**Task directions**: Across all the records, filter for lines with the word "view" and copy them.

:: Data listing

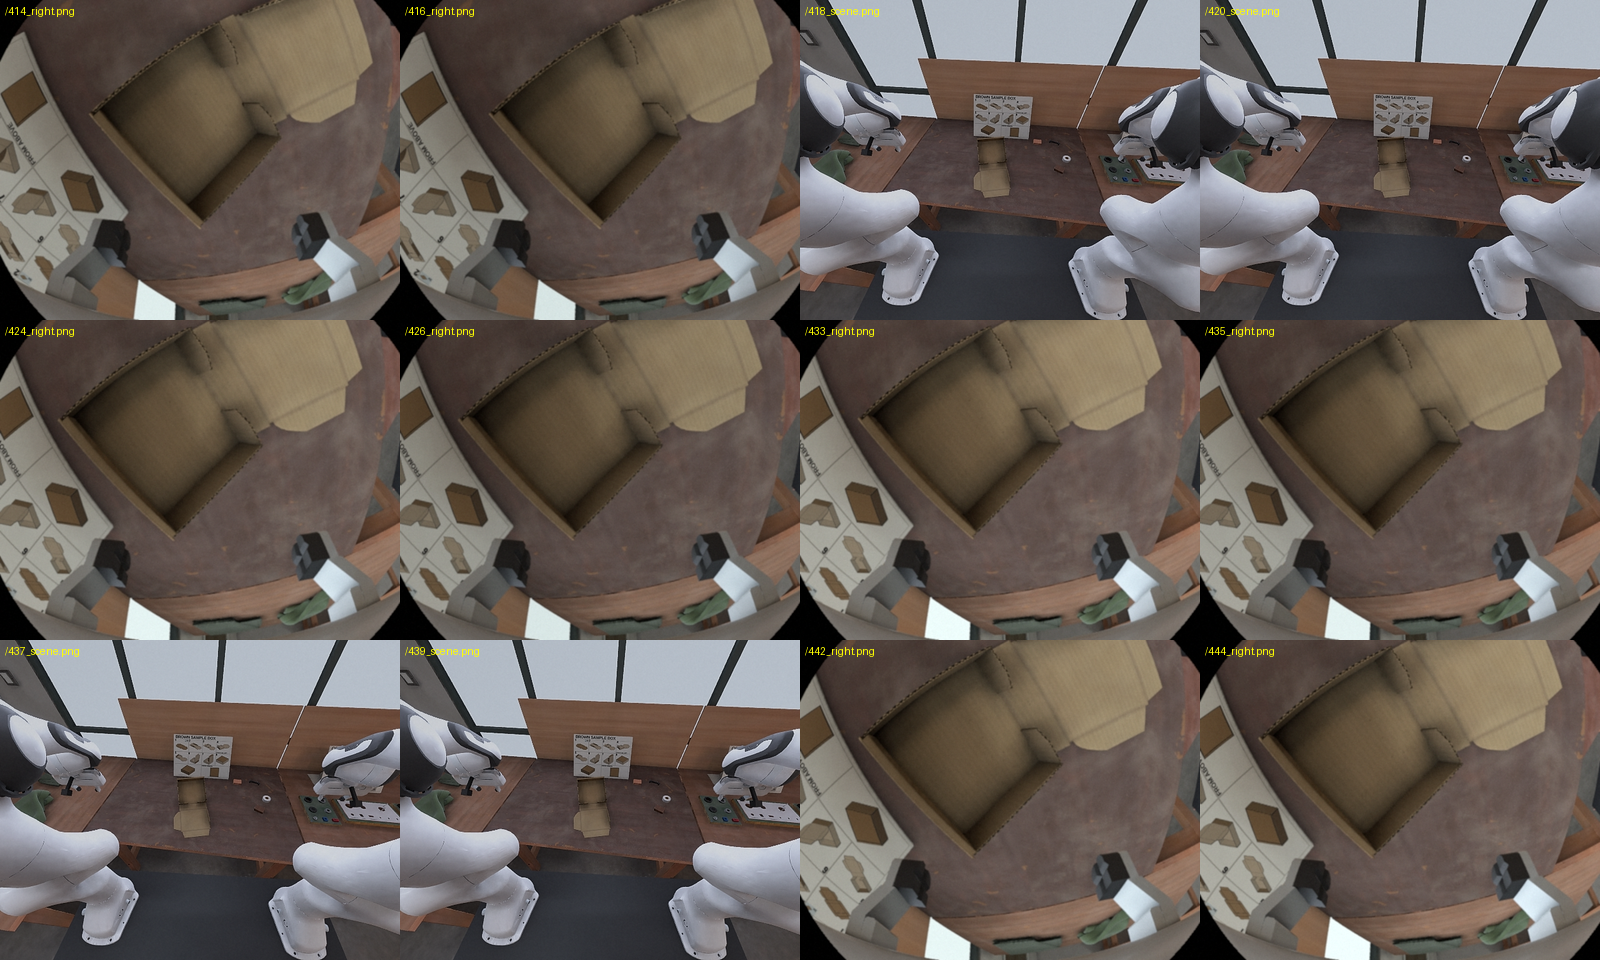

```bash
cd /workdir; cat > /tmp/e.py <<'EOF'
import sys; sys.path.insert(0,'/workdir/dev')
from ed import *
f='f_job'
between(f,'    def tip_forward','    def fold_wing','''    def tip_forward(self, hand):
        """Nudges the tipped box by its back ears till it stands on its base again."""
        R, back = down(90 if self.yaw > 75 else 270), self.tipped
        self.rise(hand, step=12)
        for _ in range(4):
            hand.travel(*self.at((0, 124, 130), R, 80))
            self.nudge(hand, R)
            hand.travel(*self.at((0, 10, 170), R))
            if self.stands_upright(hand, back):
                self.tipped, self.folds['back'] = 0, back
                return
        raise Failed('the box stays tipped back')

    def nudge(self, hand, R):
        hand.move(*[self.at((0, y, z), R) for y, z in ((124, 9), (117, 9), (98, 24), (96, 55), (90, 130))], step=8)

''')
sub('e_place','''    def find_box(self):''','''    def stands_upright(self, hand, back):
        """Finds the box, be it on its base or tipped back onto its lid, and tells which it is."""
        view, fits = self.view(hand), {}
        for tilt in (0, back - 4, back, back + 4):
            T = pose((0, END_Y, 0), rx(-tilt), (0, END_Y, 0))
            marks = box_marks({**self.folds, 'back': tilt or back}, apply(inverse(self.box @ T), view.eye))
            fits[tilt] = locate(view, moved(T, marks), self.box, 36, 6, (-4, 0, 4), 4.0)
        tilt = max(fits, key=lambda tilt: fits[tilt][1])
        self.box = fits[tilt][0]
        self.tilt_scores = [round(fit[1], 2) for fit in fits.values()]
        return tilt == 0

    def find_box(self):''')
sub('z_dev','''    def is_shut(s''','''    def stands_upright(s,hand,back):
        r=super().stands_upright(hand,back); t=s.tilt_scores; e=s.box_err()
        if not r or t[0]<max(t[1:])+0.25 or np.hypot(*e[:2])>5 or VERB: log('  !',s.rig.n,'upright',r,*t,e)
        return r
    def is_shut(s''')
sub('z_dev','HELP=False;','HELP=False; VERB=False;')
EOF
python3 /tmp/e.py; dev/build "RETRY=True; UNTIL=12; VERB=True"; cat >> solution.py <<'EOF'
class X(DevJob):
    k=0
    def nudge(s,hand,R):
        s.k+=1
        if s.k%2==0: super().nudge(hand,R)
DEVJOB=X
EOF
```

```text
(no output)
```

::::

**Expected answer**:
        view, fits = self.view(hand), {}
            marks = box_marks({**self.folds, 'back': tilt or back}, apply(inverse(self.box @ T), view.eye))
            fits[tilt] = locate(view, moved(T, marks), self.box, 36, 6, (-4, 0, 4), 4.0)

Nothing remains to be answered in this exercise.